I'm currently working on an algorithm that requires me to come up with unique matrices. Two matrices are considered equivalent if one's rows and columns can be swapped to make it match the other. For example, $\begin{bmatrix} 0 & 0 \\ 1 & 1 \end{bmatrix} \equiv \begin{bmatrix} 1 & 1 \\ 0 & 0 \end{bmatrix} \not\equiv \begin{bmatrix} 0 & 1 \\ 1 & 0 \end{bmatrix} \not\equiv \begin{bmatrix} 0 & 1 \\ 0 & 1 \end{bmatrix}$. I think it would be immensely helpful to find a nice way to represent each matrix so that equivalent matrices have the same representation. The best I could come up with is just making a list of the rows and columns and comparing them. For example, $\begin{bmatrix} 0 & 0 \\ 1 & 1 \end{bmatrix}=>\{R:((0, 0), (1, 1))\}, \{C:((0, 1), (0, 1))\} $ $\begin{bmatrix} 0 & 1 \\ 1 & 0 \end{bmatrix}=>\{R:((0, 1), (0, 1))\}, \{C:((0, 1), (0, 1))\}$ $\begin{bmatrix} 0 & 1 \\ 0 & 1 \end{bmatrix}=>\{R:((0, 1), (0, 1))\}, \{C:((0, 0), (1, 1))\}$

but I feel like there's a better way because this looks messy. Any suggestions?

Edit: This is not always binary matrix. Numbers can range from 0-19.


When you are dealing with binary matrices, this is the problem of graph canonization.

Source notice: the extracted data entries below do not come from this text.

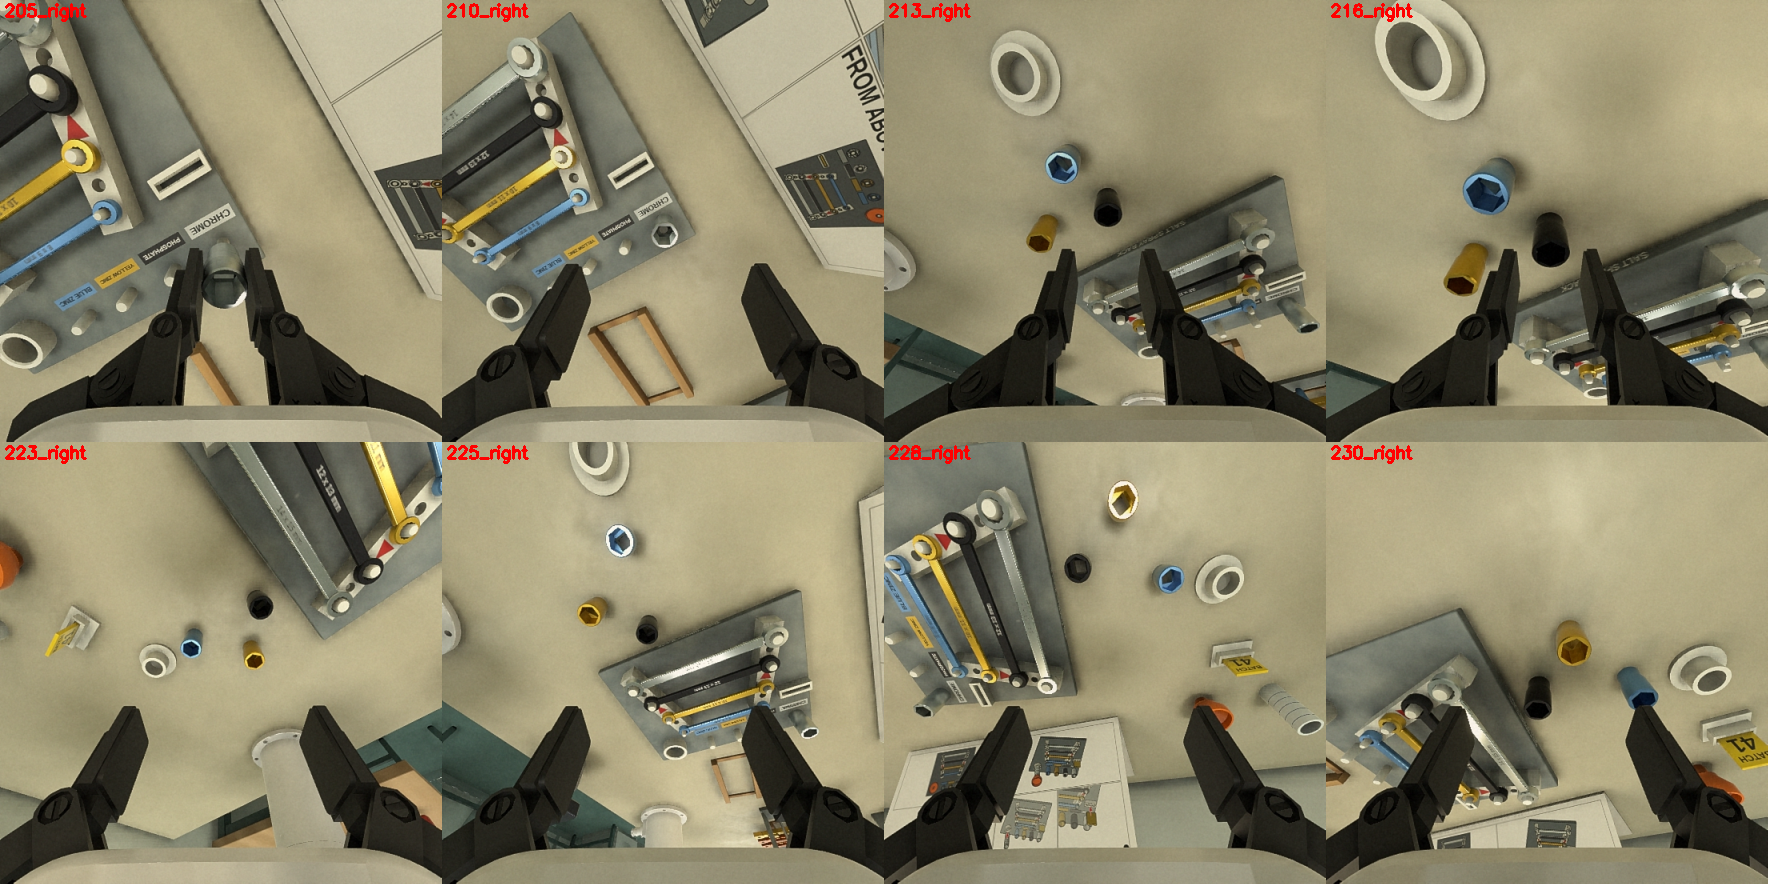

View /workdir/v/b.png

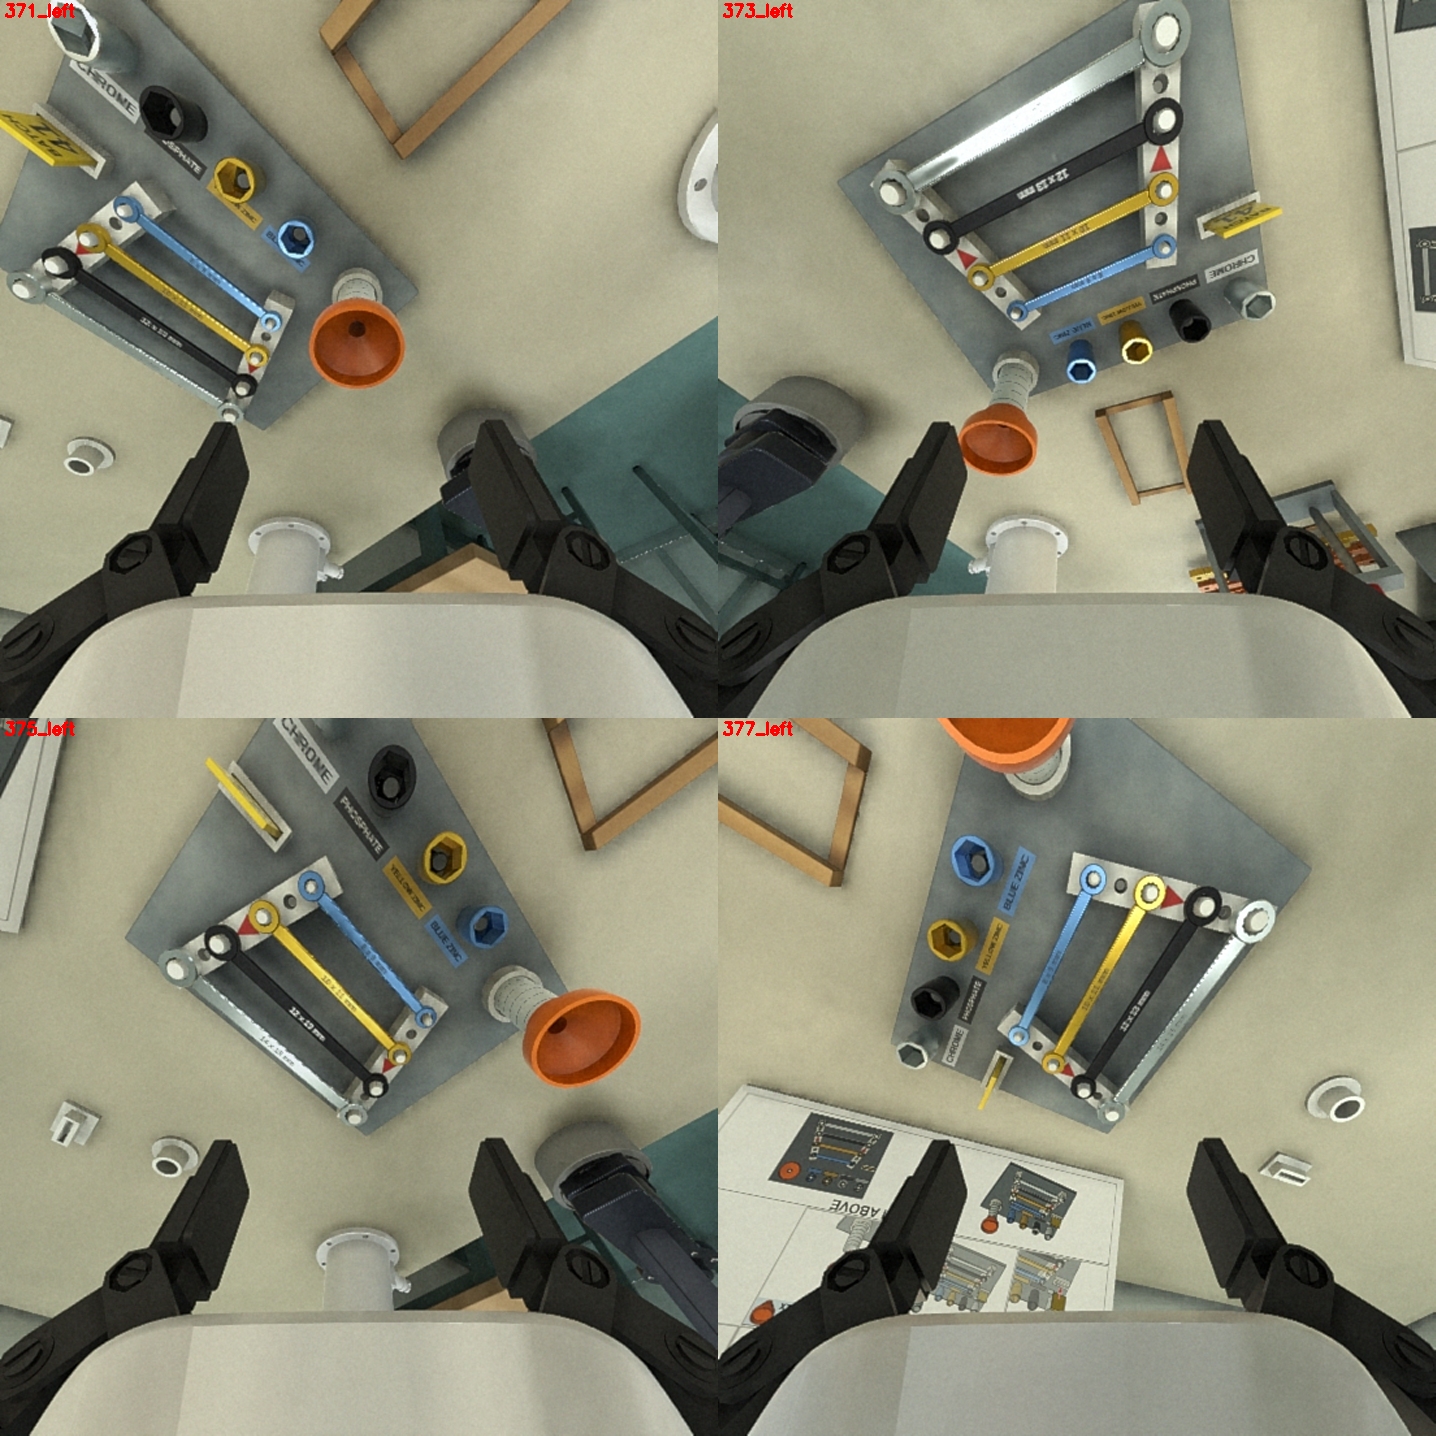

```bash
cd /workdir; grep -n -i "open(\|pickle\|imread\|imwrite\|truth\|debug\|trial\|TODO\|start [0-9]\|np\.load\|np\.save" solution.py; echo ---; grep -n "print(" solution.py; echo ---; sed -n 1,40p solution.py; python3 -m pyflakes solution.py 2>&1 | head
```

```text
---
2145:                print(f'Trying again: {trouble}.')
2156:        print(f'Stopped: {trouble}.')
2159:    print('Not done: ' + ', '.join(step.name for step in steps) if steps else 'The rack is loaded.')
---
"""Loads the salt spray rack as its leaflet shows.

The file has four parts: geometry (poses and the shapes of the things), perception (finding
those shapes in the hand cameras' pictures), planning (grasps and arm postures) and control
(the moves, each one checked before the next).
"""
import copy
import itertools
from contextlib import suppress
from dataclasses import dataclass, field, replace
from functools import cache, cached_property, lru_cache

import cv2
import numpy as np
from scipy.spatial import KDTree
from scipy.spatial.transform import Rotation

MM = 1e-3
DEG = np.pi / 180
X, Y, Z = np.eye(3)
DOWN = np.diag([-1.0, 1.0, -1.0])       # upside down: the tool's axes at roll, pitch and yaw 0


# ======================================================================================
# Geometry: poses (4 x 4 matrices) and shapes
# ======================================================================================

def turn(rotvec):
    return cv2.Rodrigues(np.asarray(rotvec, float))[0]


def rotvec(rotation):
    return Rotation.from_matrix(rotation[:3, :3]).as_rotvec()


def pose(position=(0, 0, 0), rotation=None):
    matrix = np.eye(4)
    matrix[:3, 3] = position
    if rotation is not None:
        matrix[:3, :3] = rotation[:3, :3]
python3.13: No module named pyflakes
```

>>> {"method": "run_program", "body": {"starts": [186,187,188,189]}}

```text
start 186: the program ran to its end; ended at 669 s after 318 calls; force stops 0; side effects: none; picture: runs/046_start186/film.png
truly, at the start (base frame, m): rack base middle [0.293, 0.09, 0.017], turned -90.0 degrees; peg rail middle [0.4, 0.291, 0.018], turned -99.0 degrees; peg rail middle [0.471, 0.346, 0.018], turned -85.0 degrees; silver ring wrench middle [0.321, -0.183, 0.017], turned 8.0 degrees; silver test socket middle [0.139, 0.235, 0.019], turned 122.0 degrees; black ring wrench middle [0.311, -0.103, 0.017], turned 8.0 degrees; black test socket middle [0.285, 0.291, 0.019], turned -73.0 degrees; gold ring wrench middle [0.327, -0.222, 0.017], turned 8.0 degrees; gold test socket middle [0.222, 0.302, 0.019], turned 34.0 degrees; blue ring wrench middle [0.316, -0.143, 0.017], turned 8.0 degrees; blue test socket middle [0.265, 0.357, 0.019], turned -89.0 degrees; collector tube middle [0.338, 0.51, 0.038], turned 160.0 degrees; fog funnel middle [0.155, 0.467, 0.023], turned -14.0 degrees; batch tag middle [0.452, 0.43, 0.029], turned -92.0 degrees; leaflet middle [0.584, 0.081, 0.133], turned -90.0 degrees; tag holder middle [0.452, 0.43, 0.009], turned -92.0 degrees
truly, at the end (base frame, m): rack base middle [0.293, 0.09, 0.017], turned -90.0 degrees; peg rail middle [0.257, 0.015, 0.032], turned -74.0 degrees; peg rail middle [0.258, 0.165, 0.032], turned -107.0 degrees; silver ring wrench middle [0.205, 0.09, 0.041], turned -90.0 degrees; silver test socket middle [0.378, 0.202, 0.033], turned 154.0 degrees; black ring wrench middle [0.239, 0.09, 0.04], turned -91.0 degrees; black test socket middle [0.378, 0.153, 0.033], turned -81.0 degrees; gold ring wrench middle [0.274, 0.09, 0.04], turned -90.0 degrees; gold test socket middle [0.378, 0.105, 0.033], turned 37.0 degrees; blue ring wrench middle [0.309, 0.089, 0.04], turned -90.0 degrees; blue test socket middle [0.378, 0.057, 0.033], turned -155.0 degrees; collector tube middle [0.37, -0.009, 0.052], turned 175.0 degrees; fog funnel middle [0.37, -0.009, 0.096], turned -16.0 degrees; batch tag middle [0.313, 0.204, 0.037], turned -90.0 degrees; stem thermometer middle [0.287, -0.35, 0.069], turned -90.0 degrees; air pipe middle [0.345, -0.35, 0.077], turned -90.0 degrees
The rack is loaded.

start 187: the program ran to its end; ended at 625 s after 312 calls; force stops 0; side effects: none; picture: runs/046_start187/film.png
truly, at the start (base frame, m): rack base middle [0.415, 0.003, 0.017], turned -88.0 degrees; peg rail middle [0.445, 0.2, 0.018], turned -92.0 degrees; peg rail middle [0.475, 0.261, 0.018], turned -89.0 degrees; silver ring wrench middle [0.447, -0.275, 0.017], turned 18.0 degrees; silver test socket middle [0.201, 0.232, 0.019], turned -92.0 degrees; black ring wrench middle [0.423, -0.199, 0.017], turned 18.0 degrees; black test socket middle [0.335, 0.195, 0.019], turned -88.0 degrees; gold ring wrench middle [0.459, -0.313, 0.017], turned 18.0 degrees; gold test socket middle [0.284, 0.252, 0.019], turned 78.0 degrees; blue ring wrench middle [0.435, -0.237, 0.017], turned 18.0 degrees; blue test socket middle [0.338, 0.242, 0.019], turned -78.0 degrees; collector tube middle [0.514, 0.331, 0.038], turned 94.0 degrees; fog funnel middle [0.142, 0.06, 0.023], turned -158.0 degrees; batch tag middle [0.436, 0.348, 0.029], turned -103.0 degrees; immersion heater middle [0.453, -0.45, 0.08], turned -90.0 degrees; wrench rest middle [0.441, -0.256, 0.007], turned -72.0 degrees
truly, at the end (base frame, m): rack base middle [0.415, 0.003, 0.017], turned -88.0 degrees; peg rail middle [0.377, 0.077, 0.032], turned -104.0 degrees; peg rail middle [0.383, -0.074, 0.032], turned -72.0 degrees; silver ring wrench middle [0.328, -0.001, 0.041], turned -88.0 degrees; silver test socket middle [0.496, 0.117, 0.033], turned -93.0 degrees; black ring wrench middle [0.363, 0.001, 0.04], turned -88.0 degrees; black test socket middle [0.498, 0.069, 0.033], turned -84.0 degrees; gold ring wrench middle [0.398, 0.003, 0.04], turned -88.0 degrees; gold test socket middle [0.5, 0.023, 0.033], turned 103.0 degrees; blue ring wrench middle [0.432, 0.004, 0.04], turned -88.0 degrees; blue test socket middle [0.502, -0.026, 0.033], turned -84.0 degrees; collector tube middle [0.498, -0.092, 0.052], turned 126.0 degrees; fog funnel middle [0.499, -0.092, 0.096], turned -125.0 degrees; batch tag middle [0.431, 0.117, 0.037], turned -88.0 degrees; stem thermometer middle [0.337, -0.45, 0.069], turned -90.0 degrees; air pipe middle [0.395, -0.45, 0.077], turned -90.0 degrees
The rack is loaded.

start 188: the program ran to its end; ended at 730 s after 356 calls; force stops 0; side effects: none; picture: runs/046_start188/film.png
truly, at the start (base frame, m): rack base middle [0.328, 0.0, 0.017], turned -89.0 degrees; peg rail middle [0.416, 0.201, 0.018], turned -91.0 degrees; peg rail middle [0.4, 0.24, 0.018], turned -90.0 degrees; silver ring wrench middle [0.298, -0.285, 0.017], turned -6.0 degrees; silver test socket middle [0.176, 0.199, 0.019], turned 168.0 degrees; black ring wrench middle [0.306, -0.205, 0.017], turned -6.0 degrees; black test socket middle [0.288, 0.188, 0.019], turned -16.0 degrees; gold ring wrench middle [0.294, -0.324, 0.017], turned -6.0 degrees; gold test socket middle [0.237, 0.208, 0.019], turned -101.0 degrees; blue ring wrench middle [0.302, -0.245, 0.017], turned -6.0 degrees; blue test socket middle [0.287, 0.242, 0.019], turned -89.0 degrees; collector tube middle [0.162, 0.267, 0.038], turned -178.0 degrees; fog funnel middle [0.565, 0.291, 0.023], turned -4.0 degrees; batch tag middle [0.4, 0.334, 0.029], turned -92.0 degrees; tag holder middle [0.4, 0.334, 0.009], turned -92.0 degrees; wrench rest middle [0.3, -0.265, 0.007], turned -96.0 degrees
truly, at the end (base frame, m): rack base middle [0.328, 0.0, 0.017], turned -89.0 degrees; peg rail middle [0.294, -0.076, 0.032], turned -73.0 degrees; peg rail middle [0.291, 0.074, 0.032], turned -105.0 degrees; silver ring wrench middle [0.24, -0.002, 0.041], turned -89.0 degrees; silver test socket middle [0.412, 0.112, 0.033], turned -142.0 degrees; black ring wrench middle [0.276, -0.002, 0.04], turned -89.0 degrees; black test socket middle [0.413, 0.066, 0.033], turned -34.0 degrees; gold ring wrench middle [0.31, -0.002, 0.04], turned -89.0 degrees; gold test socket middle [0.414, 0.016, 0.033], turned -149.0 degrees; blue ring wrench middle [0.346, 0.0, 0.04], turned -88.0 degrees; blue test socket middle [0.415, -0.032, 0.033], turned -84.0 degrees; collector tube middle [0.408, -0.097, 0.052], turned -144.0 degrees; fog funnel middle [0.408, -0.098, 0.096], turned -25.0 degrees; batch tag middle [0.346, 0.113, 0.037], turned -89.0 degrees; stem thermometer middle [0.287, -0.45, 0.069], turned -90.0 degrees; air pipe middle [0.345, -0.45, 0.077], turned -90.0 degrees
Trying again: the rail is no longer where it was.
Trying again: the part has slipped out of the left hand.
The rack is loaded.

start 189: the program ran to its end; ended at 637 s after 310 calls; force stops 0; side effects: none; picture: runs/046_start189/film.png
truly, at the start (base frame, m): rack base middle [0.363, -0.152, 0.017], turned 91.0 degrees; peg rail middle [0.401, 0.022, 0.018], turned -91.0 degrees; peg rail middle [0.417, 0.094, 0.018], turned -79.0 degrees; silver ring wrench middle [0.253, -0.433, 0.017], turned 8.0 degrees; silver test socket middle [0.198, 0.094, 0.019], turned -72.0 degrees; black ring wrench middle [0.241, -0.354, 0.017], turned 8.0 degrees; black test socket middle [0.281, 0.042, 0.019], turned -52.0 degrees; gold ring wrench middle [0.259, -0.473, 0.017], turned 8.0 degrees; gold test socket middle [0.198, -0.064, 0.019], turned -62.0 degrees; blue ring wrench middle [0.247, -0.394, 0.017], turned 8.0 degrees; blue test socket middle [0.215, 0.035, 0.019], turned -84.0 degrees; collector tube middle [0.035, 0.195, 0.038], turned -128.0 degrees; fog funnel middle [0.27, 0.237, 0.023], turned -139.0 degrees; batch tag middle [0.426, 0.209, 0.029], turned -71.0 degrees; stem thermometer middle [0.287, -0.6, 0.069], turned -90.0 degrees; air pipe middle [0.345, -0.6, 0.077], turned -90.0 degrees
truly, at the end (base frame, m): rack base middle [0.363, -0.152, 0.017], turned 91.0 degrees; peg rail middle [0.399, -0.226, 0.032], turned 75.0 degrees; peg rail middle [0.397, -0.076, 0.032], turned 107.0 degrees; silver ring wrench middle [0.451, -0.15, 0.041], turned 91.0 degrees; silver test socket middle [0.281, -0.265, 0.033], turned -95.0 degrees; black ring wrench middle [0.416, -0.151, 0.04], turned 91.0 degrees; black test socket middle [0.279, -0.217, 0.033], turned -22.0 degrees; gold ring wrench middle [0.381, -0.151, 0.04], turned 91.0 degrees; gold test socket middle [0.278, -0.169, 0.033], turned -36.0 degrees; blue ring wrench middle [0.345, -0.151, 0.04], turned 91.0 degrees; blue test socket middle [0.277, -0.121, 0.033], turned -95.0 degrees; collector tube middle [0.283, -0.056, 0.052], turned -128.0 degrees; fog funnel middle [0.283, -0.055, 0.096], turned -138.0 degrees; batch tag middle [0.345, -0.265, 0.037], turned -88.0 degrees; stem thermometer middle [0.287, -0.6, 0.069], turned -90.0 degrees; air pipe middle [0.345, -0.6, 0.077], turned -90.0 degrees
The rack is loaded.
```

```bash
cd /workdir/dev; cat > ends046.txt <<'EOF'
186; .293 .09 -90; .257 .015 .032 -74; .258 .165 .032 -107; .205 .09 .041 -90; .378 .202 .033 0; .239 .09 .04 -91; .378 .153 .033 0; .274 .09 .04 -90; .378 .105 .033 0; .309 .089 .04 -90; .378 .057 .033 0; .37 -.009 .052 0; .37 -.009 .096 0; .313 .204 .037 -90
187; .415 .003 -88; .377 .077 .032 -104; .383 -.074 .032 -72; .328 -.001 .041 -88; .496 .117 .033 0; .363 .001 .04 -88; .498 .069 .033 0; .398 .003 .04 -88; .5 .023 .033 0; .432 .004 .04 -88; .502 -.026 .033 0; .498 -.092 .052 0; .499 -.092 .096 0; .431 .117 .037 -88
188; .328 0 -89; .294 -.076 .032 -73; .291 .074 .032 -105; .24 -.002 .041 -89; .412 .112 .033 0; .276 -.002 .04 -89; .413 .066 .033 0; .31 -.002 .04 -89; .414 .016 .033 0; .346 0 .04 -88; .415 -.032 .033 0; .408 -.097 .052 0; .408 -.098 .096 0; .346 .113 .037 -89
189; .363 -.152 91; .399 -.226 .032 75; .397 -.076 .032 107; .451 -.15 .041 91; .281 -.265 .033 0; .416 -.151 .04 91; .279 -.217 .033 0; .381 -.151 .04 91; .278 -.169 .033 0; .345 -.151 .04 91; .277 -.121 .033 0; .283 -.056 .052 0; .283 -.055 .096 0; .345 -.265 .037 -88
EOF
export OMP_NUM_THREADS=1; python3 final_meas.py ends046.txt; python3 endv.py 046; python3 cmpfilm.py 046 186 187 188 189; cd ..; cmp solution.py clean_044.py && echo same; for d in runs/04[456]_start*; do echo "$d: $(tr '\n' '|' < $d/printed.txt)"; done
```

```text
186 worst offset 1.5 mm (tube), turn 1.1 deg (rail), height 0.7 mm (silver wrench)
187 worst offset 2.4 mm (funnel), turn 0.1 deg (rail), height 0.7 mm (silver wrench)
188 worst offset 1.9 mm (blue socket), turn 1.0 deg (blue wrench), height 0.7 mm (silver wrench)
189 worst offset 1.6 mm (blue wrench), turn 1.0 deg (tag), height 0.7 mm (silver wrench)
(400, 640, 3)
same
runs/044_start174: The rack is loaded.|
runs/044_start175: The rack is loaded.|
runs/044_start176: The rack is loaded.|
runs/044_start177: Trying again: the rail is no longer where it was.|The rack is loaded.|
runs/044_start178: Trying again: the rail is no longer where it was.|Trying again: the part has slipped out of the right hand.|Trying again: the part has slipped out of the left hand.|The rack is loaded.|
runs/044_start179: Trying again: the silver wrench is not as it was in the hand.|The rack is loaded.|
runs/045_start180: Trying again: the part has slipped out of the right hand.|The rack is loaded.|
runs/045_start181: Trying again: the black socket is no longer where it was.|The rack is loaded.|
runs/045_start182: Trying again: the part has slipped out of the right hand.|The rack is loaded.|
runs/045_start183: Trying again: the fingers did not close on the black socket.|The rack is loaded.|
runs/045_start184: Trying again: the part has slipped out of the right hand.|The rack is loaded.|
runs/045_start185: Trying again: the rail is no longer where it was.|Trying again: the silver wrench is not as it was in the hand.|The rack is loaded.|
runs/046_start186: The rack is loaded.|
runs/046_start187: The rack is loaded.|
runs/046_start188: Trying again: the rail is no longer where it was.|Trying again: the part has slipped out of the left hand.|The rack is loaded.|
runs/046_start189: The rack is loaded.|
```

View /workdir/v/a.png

There is no known polynomial-time algorithm for this problem, and determining whether it can be done in polynomial time is a famous open problem, but there are techniques that are often reasonably efficient in practice (e.g., Nauty). (The relationship is that every graph corresponds to a binary matrix, namely, it adjacency matrix, and versa.)

When you have non-binary matrices, you can think of this as a graph with labels on the edges. There are standard techniques for reducing this to the standard graph canonization problem, by converting each labelled edge to a small subgraph. See, e.g., Graph isomorphism problem for labeled graphs, On graph isomorphism for weighted graphs, What equivalence relation does this algorithm produce for an cyclic directed graph with labeled edges?.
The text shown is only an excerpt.